Il Venezuela, dunque, sta per essere attaccato dagli USA?

Sì, gli Stati Uniti potrebbero colpire il Venezuela. Siti militari legati ai narcotrafficanti, nello specifico, i cosiddetti narcos. A dirlo sono il Miami Herald e il Wall Street Journal. L'operazione sarebbe finalizzata a colpire il Cártel de los Soles. Donald Trump, dal canto suo, ha smentito un'eventuale offensiva, eppure nei Caraibi la tensione si taglia a fette. Anche perché fra gli alleati del Venezuela c'è nientepopodimeno che la Russia. La tensione ha spinto Trinidad e Tobago ad allertare il proprio esercito, mentre il dispiegamento della portaerei USS Gerald Ford è soltanto l'ultimo tassello del dispiegamento ordinato dal presidente americano dinnanzi alle coste venezuelane. Sarà, dunque, invasione? Gli analisti credono, al contrario, che l'America si limiterà a un attacco missilistico mirato.
Secondo gli Stati Uniti, per dirla con il segretario di Stato Marco Rubio, il contestato e discusso presidente venezuelano Nicolás Maduro sarebbe a capo di un narco-Stato e del presunto Cártel de los Soles, che smercia stupefacenti negli USA. Accuse, queste, prontamente (e categoricamente) respinte dal presidente della Repubblica. Intanto, come detto, il Pentagono ha schierato una flotta imponente davanti alle coste del Venezuela: la citata Gerald Ford, cacciatorpedinieri dotati di sistemi AEGIS, sottomarini e, in totale, circa 4.500 Marines. Resta da capire, al di là della questione narcotraffico, se lo stesso Maduro sia il reale obiettivo dell'eventuale operazione, o meglio se gli Stati Uniti stiano cercando, attraverso una mossa militare, di rovesciare il presidente e favorire un colpo di Stato.
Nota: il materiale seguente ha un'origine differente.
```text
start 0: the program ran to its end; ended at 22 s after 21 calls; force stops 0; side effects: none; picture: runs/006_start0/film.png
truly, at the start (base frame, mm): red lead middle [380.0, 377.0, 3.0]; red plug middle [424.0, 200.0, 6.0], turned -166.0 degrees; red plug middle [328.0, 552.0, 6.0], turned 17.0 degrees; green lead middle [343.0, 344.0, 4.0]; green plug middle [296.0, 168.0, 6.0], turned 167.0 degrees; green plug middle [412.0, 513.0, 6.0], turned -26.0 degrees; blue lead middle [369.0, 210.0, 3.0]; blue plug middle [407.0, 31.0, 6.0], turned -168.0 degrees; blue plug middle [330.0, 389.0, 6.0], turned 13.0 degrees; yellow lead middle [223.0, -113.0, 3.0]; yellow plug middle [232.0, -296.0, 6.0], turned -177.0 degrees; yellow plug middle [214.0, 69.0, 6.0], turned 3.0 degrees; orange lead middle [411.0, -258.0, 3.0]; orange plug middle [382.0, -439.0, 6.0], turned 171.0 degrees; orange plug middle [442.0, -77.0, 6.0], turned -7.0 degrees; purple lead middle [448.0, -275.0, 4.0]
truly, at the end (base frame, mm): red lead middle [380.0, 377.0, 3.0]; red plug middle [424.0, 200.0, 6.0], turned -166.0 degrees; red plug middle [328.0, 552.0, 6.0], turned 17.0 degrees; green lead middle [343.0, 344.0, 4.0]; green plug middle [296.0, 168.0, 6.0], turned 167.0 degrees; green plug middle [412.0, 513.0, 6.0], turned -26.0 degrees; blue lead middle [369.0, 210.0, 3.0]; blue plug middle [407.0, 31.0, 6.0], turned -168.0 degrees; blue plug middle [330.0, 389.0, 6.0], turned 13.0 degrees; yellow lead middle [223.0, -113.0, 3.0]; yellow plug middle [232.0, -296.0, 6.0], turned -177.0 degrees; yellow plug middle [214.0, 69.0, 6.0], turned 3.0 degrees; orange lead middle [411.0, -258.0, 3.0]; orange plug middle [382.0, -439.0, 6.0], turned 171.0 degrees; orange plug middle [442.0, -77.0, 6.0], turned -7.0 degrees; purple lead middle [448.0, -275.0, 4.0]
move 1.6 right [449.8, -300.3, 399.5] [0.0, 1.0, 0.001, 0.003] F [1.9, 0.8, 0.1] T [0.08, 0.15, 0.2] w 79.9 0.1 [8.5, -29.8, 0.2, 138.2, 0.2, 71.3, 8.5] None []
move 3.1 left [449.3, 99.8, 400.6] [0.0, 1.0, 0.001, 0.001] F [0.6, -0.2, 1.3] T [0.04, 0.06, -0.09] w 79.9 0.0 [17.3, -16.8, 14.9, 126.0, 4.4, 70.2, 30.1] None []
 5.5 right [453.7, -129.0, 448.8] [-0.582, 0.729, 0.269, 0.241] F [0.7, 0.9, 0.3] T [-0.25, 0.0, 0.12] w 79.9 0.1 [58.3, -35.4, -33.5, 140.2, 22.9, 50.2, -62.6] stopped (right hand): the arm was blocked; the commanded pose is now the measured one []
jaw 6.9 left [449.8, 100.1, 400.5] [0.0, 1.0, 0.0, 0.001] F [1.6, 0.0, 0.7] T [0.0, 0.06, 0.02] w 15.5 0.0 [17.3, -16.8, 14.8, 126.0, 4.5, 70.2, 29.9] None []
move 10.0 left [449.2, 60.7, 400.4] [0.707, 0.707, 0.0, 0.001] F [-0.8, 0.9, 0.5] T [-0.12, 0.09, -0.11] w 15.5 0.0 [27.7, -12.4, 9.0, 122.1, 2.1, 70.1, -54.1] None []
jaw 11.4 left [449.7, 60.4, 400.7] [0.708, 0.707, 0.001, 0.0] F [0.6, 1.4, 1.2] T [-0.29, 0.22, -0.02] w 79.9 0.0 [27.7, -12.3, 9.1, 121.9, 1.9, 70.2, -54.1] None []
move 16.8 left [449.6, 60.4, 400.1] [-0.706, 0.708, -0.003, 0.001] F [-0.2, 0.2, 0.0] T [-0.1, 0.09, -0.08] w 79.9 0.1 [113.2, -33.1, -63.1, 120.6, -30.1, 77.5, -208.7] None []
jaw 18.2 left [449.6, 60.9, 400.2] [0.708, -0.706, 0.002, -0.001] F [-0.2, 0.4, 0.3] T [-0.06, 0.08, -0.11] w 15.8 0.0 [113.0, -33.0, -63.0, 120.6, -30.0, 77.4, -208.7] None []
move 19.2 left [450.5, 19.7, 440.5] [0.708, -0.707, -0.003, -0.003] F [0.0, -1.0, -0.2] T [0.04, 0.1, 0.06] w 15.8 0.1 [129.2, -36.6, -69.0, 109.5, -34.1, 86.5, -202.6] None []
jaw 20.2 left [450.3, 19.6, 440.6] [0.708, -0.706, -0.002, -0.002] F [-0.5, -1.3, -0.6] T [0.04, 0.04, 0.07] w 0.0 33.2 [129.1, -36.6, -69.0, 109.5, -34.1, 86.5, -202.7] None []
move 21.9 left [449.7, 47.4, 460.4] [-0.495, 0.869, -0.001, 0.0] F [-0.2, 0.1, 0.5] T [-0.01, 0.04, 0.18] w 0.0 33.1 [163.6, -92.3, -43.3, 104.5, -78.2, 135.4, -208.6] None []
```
Di sicuro, la partita si è fatta più ampia, con Maduro che ha chiamato in causa Mosca, Pechino e Teheran sollecitando l'invio di aiuti militari. Alla Russia e a Vladimir Putin, secondo le indiscrezioni, sarebbe stata avanzata la richiesta più pressante e forte: una «cooperazione militare più ampia» per contrastare «l'escalation statunitense» nella regione. La richiesta a Xi Jinping, invece, sarebbe stata formulata in altro modo: la possibile aggressione americana è stata descritta infatti come «un'azione contro Pechino a causa della nostra ideologia comune». Mosca, sia quel che sia, ha già risposto alla chiamata inviando un Ilyushin Il-76, un aereo sanzionato dagli Stati Uniti, atterrato a Caracas dopo aver evitato lo spazio aereo occidentale. Il velivolo è atterrato all'indomani della ratifica, da parte di Mosca, di un nuovo trattato strategico con Caracas, che include progetti come una fabbrica di munizioni per Kalashnikov e diritti di esplorazione per gas naturale e petrolio. Maria Zakharova, portavoce del Ministero degli Esteri russo, ha spiegato: «Mosca resta in contatto con le autorità venezuelane ed è pronta a rispondere alle loro richieste in modo adeguato». Alcuni analisti, tuttavia, hanno osservato che al di là delle apparenze il Cremlino non ha alcuna intenzione di offrire, davvero, supporto e assistenza al Venezuela, preferendo mantenere un ruolo discorso e, semmai, sfruttare l'instabilità fra Caracas e Washington per trarne vantaggio. Il ministro dei Trasporti venezuelano, Ramón Celestino Velásquez, ha infine coordinato una spedizione di un equipaggiamento militare avanzato dall'Iran, tra cui «dispositivi di intercettazione GPS» e droni con un raggio d'azione di 1.000 chilometri.
Trinidad e Tobago, dicevamo, uno Stato insulare dell'America centrale caraibica a nord-est del Venezuela, a poca, pochissima distanza dalla costa continentale, ha invece emesso un allarme di «livello di allerta uno» con effetto immediato richiamando tutti i militari a presentarsi alle rispettive basi. La vicinanza geografica con il Venezuela, d'altro canto, fa della piccola Repubblica un Paese vulnerabile a qualsiasi tipo di escalation militare. Il timore, in particolare, è che l'arcipelago possa essere travolto dagli eventi o, ancora, dal flusso di disordini transfrontalieri.